Sputum FQ and AMK susceptibility sensitivity and specificity were comparable to those for MTBDRsl and like those for Xpert MTB/XDR^6,24,25^. FQ sensitivity (94%, independent of DNA extraction method) met the WHO target product profile (TPP) of > 90% sensitivity^26^. LA-XDR is promising in detecting EMB resistance, with sensitivity and specificity estimates of 88% and 98%, respectively. This is important because EMB is included in the management of MDR-TB in most clinical settings. The LA-XDR is the only option for programmes to do EMB DST and will fill the existing diagnostic gap as there is a high EMB resistance prevalence among MDR-TB^27^.
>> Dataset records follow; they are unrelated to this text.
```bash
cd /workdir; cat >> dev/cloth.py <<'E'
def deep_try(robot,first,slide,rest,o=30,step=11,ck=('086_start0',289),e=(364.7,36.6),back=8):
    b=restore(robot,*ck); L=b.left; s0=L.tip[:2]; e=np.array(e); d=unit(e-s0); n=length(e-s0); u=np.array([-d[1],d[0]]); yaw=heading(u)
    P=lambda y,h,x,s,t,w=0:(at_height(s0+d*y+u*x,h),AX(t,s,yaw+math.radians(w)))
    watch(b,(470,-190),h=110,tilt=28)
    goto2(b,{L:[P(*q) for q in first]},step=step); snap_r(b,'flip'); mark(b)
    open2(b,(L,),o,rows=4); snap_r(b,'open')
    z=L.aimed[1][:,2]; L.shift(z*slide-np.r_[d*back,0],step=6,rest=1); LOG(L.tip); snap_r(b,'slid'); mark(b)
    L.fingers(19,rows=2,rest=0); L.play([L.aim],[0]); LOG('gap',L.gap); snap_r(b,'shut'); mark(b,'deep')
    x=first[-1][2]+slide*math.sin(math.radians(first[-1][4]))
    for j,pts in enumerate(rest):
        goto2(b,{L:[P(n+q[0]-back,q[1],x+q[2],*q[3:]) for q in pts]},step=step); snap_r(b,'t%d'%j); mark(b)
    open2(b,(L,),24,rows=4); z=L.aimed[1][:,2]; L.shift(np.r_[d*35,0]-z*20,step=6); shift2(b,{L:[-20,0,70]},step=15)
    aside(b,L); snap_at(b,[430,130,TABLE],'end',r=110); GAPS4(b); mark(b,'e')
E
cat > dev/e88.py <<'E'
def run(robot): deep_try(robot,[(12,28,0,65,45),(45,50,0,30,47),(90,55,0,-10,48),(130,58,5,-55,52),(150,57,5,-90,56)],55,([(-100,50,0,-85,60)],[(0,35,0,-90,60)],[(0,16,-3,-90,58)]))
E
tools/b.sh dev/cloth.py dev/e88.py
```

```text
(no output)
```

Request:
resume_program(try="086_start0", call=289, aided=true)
LZD is a key WHO group A drug regimen, LA-XDR has 100% specificity which makes it a valuable tool for ruling out LZD resistance. The test accurately detected the rplC mutation^5,28^ in phenotypic-resistant isolates and detected the most resistant specimens, demonstrating its potential for LZD susceptibility testing, especially in the context of no other commercially available molecular tools for susceptibility testing for this drug. On sputa samples, more than half (141/227) had indeterminate LZD results, possibly due to a high detection call threshold or unclear variant significance.
We demonstrated low AMK sensitivity estimates (64%), likely due to selection bias in FIND Biobank samples from Eastern Europe with the prevalent C-14-T eis promoter variant^22^ undetected by LA-XDR. WHO classifies the C-14-T eis promoter mutation as provisionally associated with resistance, it can only confer resistance if linked to a functional eis^22^ A substantial proportion (77/106) of indeterminate AMK results (MTBC-positive) were from smear-negative sputa samples, likely due to low bacillary load or difference detection thresholds.
In summary, our data shows that, while LA-XDR is adept at detecting and ruling in resistance, its potential impact is, like many molecular DSTs, undermined by its ability to detect TB (required to generate a DST result) (Supplementary Table 6). For example, in a hypothetical population of 100 smear-negative cases with FQ resistance, 24% (24/100) will be missed.
Our study had limitations, even though we had a large sample size, our cohort had no clinical specimens with LZD resistance, but we included phenotypic-resistant isolates detected by LA-XDR. Using Ultra test results for selection of Group A and B samples introduces variability, and likely could overestimate MTBC sensitivity, but reflects real-world scenarios where LA-XDR would likely be used in many settings. Lastly, we did not evaluate the utility of repeating LA-XDR on sputum, except for false-negative results.
In conclusion, the LA-XDR meets the criteria WHO TPP for a sputum-based next-generation WHO moderate complexity NAAT technology. The LA-XDR can be a valuable tool for MTBC detection and drug susceptibility profiling, especially for LZD and EMB resistance, for which no other commercial molecular DSTs are presently available. Future work should focus on improving the detection of smear-negative TB cases, ensuring that this technology can be effectively utilised in a broader range of clinical scenarios.